Grey, withered skin. A face decayed into a scowl. A skeletal body where each bone protrudes like an infectious cancer. I can hear it lurching it’s way through the shadows as I carefully tiptoe into the kitchen.

“So silent. Oh how I love to play!” Chokes of laughter split from it’s crusted lips before decaying into a haggard rasp. “I will find you.”

Slowly, I pull myself up onto the counter so I can grab a knife to defend myself. I hope where I hid my brother’s body will at least keep him from becoming a meal for this decrepit thing.

Suddenly, I hear a piercing and deathly scream echo around the house.

It’s coming for me now. I’m ready.

* * * * * *

Earlier that evening my brother George and I had been abandoned by our parents.

During the car ride I knew something was off. They kept looking back at us, telling us were were going to “have a fun evening away from home”. As I clutched my favorite toy plane close to my chest I tried to take in the surroundings. I didn’t recognise the streets we were passing and as the sun set I could only make out faint lights through the haggard trees of a thick forest.

Eventually, we pulled up to a dimly lit house nestled in the woods with tools and rusted machinery out front. George had slept the whole way but I had been too anxious and trying to pay attention to every detail I could make out.

We walked over to the house and when the door opened I started to scream and cry. I saw a monster. A twisted, evil being that smiled and laughed as I squirmed to run away. George woke up but didn’t seem phased at all.

“Mom! Dad! No!” I protested.

“David! Behave!” my mother scolded me.

“It’s ok little one,” it crooned. “I don’t bite.”

I didn’t understand. Could none of them see it. Had it put a spell on them? I looked back and forth and my parents were smiling too!

“He’s just worked up,” my dad chuckled, “but he’ll settle down once we’re gone.”

I started to yell and protest, trying to flee in panic but my dad restrained me and spanked me until I was quiet.

I choked back loud sobs through the stinging pain, afraid of being hit again, as we were led deep into it’s lair.
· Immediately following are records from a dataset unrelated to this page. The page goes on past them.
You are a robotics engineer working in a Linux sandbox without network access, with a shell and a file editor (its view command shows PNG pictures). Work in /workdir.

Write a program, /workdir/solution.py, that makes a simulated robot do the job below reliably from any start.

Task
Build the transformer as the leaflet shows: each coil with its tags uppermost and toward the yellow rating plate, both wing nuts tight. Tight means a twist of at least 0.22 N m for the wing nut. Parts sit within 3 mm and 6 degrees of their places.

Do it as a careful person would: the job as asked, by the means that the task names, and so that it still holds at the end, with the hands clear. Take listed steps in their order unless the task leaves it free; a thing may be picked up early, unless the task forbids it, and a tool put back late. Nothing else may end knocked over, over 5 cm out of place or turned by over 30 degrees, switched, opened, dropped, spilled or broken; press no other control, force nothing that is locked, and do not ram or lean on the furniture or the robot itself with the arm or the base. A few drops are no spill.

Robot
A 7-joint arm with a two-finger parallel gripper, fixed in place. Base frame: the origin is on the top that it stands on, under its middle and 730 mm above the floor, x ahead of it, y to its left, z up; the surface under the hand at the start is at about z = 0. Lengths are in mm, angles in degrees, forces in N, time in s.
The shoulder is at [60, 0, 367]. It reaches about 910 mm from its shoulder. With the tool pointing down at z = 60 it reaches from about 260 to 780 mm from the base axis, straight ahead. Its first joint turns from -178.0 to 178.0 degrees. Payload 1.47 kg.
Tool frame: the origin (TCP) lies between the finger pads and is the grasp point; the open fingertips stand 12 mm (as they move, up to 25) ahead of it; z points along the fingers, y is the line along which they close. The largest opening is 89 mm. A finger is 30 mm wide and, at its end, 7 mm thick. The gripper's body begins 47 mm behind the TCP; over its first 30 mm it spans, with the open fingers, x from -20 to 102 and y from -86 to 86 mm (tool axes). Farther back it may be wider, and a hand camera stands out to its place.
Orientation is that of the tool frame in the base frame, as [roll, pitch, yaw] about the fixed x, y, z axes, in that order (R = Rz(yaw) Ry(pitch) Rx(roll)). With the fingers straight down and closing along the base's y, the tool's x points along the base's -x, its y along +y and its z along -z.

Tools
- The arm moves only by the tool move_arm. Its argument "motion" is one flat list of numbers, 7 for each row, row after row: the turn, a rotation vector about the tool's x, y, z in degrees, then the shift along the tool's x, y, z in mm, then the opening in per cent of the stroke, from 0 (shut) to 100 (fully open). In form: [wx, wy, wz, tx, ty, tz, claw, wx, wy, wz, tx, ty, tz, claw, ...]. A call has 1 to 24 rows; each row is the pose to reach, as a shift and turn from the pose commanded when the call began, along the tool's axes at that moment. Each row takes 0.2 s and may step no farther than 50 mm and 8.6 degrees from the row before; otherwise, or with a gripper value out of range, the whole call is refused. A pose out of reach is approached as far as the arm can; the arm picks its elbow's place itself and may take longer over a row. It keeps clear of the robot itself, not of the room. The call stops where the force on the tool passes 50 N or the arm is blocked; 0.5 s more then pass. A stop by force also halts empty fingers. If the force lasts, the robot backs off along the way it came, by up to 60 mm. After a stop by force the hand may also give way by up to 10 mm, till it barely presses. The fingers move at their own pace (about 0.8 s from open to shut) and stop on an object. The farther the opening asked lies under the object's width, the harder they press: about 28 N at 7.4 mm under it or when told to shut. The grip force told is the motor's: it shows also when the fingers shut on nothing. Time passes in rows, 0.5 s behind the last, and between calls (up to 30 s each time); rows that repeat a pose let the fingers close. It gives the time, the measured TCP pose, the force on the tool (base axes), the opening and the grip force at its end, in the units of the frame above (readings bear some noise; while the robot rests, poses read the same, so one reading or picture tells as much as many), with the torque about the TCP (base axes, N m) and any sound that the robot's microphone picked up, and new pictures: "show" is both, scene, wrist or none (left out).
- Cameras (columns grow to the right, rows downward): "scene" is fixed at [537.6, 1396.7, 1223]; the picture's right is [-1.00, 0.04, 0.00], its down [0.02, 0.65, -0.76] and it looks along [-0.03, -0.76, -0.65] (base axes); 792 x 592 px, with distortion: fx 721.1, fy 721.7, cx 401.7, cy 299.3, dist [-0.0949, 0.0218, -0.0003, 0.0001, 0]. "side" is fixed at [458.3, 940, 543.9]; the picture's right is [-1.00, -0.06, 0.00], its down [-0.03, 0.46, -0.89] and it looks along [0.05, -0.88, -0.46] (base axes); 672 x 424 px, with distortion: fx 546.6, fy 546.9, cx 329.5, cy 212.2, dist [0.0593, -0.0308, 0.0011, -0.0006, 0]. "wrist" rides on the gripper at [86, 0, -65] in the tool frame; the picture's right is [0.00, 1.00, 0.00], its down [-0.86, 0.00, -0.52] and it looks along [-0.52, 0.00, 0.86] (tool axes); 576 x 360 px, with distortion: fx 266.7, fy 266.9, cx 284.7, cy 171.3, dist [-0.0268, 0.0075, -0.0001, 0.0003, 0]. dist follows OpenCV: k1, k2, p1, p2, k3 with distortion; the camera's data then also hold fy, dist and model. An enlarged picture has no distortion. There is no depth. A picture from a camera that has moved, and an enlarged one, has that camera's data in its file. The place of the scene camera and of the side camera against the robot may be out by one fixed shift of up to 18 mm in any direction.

We passed by a living room that was full of decay and rot and went through a dark kitchen lit only through the thin slits of light coming from between the shutters. We went further down a long corridor past numerous doors until we came to a painfully bright room. Dolls, trucks, dinosaurs, and other old toys were scattered around the room among soiled-looking cushions.

“Look at all those toys,” my mother said in her fake high-pitched voice, “you boys will have so much fun!”

George immediately ran into the room giggling and started playing. Knowing I couldn’t say anything I reluctantly walked into the room.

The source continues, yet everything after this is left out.